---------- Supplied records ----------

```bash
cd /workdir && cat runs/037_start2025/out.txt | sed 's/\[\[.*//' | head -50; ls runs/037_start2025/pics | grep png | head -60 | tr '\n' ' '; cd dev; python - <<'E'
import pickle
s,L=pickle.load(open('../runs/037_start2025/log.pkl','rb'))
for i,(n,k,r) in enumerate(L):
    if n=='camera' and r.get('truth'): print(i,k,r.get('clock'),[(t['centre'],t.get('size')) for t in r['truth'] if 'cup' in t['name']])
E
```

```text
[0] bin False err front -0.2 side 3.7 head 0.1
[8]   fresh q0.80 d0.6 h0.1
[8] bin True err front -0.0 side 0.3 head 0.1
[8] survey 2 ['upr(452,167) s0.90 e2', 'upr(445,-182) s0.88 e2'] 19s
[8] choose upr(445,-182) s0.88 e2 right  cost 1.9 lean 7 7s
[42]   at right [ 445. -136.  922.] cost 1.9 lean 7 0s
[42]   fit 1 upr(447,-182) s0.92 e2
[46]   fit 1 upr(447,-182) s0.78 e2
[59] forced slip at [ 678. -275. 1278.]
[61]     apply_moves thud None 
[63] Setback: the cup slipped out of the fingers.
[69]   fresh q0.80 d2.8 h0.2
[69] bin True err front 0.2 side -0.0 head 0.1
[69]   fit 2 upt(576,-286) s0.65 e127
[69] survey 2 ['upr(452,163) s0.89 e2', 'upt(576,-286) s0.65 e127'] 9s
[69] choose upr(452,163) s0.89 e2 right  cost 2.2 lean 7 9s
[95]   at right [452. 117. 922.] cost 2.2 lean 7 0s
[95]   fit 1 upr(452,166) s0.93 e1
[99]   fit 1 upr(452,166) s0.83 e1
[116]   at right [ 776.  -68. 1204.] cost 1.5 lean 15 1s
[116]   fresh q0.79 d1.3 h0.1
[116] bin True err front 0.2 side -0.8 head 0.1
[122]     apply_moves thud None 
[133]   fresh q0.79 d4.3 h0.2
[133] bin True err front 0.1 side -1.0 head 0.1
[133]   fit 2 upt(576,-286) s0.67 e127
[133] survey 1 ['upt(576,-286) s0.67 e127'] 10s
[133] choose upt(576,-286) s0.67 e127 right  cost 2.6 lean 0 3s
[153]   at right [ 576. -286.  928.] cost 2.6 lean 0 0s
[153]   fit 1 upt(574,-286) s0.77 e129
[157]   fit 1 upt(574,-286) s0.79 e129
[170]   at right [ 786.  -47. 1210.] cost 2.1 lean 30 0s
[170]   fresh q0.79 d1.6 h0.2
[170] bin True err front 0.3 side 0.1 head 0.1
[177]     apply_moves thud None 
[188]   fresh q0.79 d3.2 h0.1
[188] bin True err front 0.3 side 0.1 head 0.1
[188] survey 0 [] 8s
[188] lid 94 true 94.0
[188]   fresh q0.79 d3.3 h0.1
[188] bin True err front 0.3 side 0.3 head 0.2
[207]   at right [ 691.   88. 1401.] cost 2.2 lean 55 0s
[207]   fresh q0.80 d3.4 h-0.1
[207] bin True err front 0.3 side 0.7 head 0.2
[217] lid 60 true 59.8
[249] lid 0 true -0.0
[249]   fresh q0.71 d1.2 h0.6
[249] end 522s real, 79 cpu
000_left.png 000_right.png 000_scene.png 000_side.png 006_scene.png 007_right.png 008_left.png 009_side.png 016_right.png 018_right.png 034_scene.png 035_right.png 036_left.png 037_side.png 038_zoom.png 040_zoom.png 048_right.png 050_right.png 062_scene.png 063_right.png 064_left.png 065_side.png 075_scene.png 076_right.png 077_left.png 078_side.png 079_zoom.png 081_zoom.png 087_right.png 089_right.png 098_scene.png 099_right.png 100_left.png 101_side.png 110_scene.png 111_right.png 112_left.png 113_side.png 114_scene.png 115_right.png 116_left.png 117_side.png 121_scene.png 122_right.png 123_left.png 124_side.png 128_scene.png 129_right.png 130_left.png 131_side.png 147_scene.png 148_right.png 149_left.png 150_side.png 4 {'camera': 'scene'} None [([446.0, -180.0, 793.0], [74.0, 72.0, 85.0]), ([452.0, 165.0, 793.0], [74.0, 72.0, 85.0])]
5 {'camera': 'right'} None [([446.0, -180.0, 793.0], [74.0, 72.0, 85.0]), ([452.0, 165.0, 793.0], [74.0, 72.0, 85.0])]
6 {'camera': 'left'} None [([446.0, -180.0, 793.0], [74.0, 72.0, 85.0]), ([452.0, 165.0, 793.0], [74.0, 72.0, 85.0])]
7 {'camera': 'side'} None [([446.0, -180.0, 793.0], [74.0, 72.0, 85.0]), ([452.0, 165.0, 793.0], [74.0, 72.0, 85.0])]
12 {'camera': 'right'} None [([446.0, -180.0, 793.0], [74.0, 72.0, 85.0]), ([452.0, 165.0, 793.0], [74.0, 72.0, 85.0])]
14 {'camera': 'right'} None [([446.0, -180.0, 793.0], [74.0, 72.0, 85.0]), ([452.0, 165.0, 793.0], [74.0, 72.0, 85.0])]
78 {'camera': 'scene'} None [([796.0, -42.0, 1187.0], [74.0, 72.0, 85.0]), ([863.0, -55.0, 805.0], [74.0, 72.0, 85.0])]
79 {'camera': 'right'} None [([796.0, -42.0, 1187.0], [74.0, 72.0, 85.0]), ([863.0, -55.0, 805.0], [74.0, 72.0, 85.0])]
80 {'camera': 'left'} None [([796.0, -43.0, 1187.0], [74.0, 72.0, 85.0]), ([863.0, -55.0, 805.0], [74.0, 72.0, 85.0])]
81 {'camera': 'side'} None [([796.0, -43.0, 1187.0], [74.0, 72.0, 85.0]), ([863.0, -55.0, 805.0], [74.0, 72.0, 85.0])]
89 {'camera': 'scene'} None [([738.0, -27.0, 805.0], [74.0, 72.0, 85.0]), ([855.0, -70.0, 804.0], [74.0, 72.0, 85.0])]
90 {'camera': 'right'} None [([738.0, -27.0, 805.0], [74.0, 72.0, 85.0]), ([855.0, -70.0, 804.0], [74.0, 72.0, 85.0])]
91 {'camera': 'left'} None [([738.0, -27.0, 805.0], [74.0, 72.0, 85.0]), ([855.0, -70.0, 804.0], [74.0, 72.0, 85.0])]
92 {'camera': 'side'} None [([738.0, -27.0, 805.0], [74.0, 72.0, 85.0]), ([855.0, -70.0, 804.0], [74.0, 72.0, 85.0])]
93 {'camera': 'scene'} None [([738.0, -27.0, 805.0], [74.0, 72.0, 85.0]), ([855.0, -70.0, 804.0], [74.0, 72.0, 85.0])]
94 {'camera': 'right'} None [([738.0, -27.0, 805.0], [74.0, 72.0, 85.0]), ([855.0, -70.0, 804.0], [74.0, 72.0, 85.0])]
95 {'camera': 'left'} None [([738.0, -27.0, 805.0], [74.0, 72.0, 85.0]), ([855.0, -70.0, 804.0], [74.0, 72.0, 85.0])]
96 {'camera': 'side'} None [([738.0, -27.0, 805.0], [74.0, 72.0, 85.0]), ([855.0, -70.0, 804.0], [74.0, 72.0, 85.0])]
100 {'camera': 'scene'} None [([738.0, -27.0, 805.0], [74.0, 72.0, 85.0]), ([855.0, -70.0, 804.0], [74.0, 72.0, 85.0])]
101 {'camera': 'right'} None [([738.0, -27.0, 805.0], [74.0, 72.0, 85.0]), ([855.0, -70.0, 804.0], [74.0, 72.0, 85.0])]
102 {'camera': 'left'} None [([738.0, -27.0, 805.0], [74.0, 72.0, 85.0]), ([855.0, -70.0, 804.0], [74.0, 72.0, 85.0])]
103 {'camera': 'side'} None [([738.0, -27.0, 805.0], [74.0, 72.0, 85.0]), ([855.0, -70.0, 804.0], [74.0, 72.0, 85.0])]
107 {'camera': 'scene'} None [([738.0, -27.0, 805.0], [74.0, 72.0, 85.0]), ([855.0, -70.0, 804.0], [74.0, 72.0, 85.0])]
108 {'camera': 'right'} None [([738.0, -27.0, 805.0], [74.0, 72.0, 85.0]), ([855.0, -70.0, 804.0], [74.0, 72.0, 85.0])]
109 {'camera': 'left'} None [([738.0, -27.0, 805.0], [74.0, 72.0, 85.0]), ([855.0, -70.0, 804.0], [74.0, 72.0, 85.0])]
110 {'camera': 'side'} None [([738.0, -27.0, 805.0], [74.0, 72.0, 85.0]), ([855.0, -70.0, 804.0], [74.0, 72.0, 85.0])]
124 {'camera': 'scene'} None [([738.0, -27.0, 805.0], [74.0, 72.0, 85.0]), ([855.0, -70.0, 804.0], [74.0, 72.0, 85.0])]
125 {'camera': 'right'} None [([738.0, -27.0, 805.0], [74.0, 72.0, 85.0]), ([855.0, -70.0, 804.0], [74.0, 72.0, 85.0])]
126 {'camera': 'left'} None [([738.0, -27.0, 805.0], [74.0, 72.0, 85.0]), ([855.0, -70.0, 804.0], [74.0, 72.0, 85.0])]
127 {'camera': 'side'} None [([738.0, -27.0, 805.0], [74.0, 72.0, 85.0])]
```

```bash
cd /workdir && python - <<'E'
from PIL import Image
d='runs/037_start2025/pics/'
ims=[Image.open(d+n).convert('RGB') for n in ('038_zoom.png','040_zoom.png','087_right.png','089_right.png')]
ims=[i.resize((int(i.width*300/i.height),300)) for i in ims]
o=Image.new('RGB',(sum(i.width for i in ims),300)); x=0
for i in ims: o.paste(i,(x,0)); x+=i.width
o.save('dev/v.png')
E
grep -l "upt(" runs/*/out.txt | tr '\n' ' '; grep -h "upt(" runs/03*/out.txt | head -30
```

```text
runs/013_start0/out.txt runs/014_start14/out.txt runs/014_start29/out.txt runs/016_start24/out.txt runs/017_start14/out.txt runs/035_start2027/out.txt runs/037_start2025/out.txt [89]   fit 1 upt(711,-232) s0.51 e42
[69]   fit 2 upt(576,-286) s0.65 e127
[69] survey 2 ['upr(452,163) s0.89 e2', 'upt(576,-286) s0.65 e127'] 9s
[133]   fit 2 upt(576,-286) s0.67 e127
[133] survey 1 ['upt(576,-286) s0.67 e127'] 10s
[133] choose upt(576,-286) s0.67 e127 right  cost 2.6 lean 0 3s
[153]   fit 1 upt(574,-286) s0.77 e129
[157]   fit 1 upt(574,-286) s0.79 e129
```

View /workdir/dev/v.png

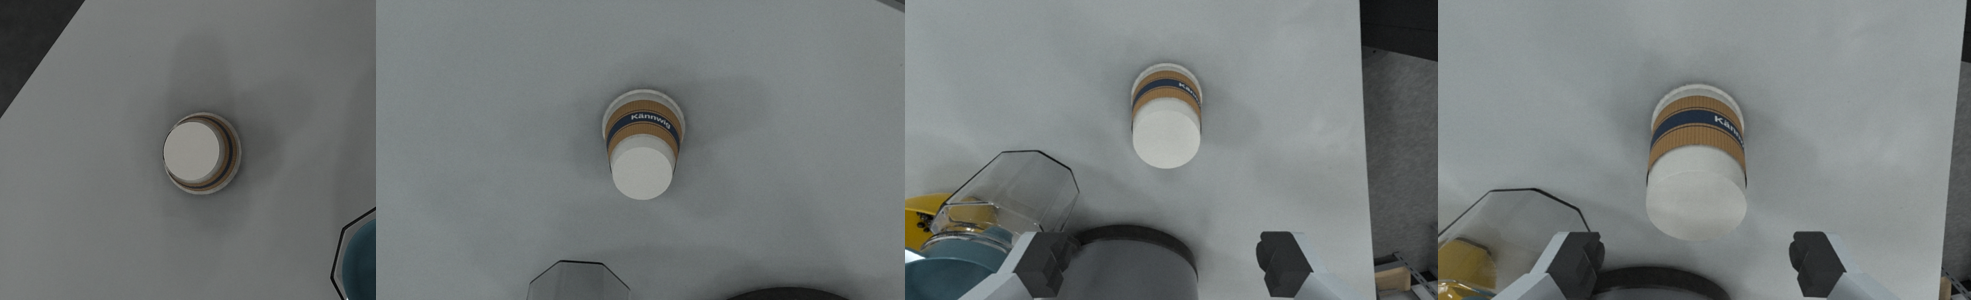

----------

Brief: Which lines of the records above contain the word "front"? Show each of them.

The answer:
[0] bin False err front -0.2 side 3.7 head 0.1
[8] bin True err front -0.0 side 0.3 head 0.1
[69] bin True err front 0.2 side -0.0 head 0.1
[116] bin True err front 0.2 side -0.8 head 0.1
[133] bin True err front 0.1 side -1.0 head 0.1
[170] bin True err front 0.3 side 0.1 head 0.1
[188] bin True err front 0.3 side 0.1 head 0.1
[188] bin True err front 0.3 side 0.3 head 0.2
[207] bin True err front 0.3 side 0.7 head 0.2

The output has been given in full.